As we waited outside the chapel gate, I thought, “Here I am, a guy born in Pensacola, Florida about to walk through the doors of history… into the thirteenth century.” Snaking around the narrow walk inside the gate, I looked up to see my old friends, the gargoyles, stretching out to all of Paris. From kings and revolutions to Napoleon and Charles de Gaulle, these stone ghouls had dutifully stood their watch.

Turning down the chapel’s adjacent cloistered corridor, Chanda and I held hands as we walked. Up ahead, giant doors' soon swung open. I let her go first. Then I took breath and saw this:

Quietly shuffling to our seats, prisms of light shined through the towering stained glass, and soon, the music began. Instead of a priest holding the eucharist, four musicians stepped up to the altar holding violins and cellos. After a “bonsoir” and some French banter, they slowly rowed their bows upon the strings and began Pachelbel’s Canon in D Major -- one of the most beautiful songs ever written. Closing my eyes with the bending strings and vibrations, I floated off towards lands of enchantment. As the sunlight dimmed and the candles flickered with every musical note, I smelled the incense, sensed the vast space above me, and felt my favorite feeling of all: the sublime.
The Sublime. What is it? What causes it? What does it mean?
In The Laws of Human Nature, Robert Greene defines the sublime as “anything that exceeds our capacity for words or concepts by being too large, too vast… and mysterious.” The resulting feeling, he explains, is one of “awe and wonder.”
When we feel the awes and wonders of the sublime, Greene says we forget “the petty concerns of daily life.” In these brief and magical moments, he adds, we sense “the presence of something much larger than ourselves.”
Ralph Waldo Emerson’s essays offer even more insight into the sublime, going so far as to say what he considers the sublime to be and mean.
When you feel the sublime, Emerson says, you are at the peak of your existence, feeling “the few real hours of life.” In other words, when it comes to your life, there’s the sublime and there’s everything else.
When we feel the sublime, Emerson says we are plugged into something universally powerful, something he calls the “life force” that unites all of existence.
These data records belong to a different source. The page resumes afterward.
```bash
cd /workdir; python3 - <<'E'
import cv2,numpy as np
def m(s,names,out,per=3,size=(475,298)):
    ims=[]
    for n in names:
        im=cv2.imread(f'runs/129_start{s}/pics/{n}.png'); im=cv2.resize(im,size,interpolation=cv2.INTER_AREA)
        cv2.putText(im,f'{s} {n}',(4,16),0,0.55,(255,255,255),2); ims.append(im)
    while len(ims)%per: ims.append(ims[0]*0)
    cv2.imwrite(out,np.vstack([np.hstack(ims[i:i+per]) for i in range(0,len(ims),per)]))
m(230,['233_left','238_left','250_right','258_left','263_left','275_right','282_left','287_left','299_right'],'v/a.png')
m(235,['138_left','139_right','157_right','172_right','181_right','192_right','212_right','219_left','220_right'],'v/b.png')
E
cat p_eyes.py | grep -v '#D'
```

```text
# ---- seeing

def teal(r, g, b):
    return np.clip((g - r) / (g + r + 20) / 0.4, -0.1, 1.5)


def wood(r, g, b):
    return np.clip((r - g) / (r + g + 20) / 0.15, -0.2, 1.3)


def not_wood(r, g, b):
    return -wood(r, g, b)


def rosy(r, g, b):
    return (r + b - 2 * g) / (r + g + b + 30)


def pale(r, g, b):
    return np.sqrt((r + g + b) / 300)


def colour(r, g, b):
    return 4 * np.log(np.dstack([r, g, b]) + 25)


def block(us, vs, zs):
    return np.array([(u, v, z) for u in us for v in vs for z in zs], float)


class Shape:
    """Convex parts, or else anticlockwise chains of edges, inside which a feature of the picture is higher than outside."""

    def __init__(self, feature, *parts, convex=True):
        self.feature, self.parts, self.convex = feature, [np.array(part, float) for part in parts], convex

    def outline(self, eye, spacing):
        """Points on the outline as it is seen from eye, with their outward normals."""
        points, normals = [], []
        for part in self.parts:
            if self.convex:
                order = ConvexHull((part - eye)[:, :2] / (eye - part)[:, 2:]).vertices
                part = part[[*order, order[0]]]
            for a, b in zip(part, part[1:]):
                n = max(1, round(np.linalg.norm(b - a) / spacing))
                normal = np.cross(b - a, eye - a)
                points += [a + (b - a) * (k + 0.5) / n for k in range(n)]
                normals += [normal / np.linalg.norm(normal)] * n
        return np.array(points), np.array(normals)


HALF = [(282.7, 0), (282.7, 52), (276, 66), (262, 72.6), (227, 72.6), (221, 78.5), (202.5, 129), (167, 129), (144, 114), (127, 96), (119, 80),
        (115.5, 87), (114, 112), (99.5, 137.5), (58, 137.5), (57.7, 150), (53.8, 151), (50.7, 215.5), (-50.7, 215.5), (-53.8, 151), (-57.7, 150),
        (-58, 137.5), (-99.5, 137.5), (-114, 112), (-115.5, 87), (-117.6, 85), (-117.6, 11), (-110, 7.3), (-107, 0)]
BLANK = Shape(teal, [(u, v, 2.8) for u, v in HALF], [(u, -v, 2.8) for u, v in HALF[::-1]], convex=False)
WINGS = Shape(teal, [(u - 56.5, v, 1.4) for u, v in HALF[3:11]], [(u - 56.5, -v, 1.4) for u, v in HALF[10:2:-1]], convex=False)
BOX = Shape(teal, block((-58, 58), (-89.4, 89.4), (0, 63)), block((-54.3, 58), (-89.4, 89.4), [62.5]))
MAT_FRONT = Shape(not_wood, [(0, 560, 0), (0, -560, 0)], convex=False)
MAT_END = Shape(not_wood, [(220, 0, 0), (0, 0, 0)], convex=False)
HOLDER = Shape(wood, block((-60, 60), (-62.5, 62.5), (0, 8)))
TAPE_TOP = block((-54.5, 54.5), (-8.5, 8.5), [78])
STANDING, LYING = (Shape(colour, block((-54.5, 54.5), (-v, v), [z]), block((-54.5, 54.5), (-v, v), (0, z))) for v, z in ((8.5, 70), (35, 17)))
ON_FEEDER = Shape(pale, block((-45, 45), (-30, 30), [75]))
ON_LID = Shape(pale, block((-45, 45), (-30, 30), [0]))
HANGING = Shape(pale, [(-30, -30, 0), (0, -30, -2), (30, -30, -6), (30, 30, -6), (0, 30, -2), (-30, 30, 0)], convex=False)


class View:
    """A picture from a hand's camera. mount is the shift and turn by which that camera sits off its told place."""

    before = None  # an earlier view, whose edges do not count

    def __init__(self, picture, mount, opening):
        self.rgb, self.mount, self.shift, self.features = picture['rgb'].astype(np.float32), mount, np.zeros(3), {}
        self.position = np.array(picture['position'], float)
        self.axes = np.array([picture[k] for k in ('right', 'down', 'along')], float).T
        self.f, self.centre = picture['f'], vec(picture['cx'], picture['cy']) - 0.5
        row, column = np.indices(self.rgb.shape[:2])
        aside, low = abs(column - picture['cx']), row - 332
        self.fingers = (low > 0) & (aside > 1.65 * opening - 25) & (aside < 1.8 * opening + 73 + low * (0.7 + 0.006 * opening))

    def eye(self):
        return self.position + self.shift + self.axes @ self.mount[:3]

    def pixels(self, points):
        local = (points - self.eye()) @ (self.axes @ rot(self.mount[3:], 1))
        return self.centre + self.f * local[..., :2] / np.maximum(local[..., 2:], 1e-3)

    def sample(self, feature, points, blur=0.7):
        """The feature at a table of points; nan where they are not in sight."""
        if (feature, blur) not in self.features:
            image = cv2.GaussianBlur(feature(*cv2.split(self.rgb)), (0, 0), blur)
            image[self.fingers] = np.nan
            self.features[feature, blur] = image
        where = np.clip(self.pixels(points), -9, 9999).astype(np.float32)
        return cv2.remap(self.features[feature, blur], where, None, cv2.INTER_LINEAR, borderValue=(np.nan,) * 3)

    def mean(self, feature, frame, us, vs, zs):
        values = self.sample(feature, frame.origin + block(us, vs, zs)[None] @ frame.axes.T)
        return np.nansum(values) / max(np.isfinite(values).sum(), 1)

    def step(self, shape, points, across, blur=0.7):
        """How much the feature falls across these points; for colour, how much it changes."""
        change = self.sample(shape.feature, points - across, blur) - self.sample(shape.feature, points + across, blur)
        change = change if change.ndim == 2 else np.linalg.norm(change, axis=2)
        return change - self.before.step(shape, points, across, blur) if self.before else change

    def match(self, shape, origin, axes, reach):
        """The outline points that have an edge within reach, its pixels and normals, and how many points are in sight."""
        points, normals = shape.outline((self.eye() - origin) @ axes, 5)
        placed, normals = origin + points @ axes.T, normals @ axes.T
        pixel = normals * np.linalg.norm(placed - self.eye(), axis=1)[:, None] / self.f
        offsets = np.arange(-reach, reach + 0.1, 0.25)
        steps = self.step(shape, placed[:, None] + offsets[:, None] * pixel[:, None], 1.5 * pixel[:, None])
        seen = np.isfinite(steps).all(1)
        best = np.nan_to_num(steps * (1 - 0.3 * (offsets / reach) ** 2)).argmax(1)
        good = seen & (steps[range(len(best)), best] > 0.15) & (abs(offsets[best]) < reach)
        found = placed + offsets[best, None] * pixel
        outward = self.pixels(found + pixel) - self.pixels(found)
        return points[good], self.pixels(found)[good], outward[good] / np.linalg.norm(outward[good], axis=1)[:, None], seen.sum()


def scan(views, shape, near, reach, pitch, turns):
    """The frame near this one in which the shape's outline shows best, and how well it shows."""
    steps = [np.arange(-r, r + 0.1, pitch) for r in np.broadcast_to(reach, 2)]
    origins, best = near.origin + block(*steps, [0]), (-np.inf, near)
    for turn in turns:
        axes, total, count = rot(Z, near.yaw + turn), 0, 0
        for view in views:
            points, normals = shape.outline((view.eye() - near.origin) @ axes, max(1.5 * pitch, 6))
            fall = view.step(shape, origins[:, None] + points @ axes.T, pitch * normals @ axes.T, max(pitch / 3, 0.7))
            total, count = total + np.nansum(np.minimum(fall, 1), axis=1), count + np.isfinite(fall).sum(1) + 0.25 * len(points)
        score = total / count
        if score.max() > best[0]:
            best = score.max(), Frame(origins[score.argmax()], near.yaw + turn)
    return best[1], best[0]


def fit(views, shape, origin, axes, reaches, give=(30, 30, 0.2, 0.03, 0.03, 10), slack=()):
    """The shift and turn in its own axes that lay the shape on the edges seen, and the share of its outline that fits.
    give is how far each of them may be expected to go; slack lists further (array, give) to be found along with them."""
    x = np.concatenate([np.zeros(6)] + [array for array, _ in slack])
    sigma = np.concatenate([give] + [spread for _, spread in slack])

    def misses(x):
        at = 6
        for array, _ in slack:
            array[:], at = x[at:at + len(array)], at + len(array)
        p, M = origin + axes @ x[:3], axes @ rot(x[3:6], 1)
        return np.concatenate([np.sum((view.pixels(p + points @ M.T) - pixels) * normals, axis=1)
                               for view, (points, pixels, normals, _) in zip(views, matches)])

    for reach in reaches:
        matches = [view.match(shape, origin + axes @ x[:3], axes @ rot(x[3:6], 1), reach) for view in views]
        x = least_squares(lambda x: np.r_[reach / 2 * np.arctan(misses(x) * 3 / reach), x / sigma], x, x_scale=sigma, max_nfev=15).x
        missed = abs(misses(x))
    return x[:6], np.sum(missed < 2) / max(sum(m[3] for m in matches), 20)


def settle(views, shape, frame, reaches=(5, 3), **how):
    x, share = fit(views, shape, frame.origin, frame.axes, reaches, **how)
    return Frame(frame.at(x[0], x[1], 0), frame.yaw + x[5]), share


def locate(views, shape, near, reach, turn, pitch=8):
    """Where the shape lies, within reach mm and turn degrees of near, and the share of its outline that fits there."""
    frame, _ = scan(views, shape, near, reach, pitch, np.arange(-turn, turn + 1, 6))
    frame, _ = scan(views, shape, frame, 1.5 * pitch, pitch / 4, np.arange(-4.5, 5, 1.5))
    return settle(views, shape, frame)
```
The rising and setting sun, the singing birds, a perfumed flower, a soothing violin, beautiful art – all of this can clear our minds, open our hearts, and bring us to the sublime.
When feeling the sublime, Emerson says, “The currents of the Universal Being circulate through me.” As a result, “I am part and particle of God.”
Yes, you read that right. According to Emerson, when you experience the sublime -- that soothing ‘oceanic feeling’ outside your five senses -- you are feeling God inside of you.
When you resonate with the frequencies of nature or other beings and occurrences (like violins at a medieval church), you are becoming one with God. You are melting into the stillness of the moment. Your ego and anxieties dissolve, and the warm energy of God enters your heart.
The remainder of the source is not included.